Here are some balanced equations for reducing alkalinity with acids that I will add so people can find them:

Acetic Acid = C2H4O2+Ca(HCO3)2>Ca(CO2H3)2+2CO2+2H2O
Hydrochloric Acid = HCl+Ca(HCO3)2>CaCl2+2CO2+2H2O
Phosphoric Acid = 2H3PO4+3Ca(HCO3)2>Ca3(PO4)2+6H20+6CO2
Sulfuric Acid = H2SO4+Ca(HCO3)2>CaSO4+2CO2+2H2O

I need to work out Lactic acid. Since I don't use it I keep forgetting to balance the equation. Remember adding acid will create CO2 and in large tanks you will need to either pump over or sparge with air to avoid crashing pH and damaging equipment. Be careful with Hydrochloric or Sulfuric as they can boil during dilution and cause accidents. Always add acid to water and never add water to acid. When using Sulfuric and Hydrochloric add acid slowly in an ice bath. Gloves and a splash shield are a great idea.

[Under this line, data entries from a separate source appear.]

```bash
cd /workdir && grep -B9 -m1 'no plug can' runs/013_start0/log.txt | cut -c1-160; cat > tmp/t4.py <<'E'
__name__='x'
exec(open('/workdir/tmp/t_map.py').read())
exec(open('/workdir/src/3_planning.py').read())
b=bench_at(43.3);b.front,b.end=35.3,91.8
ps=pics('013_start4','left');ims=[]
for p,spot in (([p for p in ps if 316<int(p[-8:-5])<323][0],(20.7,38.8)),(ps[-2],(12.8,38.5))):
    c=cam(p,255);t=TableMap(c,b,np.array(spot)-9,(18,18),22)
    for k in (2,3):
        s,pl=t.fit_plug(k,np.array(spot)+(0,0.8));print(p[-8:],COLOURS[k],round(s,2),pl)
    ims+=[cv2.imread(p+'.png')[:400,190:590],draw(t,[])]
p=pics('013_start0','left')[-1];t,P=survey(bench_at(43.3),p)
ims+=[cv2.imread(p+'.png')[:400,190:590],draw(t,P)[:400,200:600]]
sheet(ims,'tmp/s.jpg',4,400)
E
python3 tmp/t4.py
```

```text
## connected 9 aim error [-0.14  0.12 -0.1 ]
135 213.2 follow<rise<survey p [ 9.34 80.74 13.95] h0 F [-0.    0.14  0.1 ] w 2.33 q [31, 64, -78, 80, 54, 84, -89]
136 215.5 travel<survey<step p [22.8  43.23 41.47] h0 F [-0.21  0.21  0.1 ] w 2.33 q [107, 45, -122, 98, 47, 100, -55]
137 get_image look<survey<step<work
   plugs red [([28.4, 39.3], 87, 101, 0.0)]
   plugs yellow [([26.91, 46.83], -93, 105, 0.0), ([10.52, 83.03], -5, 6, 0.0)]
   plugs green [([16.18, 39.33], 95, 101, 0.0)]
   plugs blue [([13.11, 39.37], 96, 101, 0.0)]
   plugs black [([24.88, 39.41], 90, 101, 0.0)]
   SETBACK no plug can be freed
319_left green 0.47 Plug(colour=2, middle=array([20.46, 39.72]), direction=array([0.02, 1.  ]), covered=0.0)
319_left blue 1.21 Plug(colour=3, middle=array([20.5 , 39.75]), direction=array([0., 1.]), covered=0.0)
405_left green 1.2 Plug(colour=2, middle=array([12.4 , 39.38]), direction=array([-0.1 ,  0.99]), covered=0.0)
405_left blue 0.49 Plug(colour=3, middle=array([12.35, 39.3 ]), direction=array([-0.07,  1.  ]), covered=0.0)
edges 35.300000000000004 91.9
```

Calculating your water only gives a starting point. It takes me about 10 iterations of a recipie to get my water to taste right.

:jnj
Dream it, Do it.
Colin Kaminski
 
Posts: 65
Joined: Mon Feb 12, 2007 10:12 pm
Location: Napa, CA

Re: Version 2.0 of Palmer's Residual Alkalinity Spreadsheets

Wed Jan 26, 2011 10:39 pm

You need 1 acetic acid molecule for each bicarbonate ion:
2HAc + Ca(HCO3)2 --> CaAc2 + 2CO2 + 2H2O; Ac- = CH3COO-
also (as noted in the previous post)
2HCl + Ca(HCO3)2 --> CaCl2 + 2CO2 + 2H2O
which is enough to establish the pattern for monoprotic acids
2HA + Ca(HCO3)2 --> CaA2 + 2CO2 + 2H2O; A- = any singly charged anion for example lactic:
2HLac + Ca(HCO3)2 --> Ca(Lac)2 + 2CO2 + 2H2O; Lac- = CH3COCOO-

For a diprotic acid such as sulfuric you have
H2SO4 + Ca(HCO3)2 --> CaSO4 + 2CO2 + 2H2O
which is enough to broaden the general rule a bit further to
1. One equivalent of acid must be supplied for each equivalent of bicabonate
2. Each equivalent of bicarbonate eliminated (converted to CO2 and water) is replaced by 1 equivalent of the anion of the acid used.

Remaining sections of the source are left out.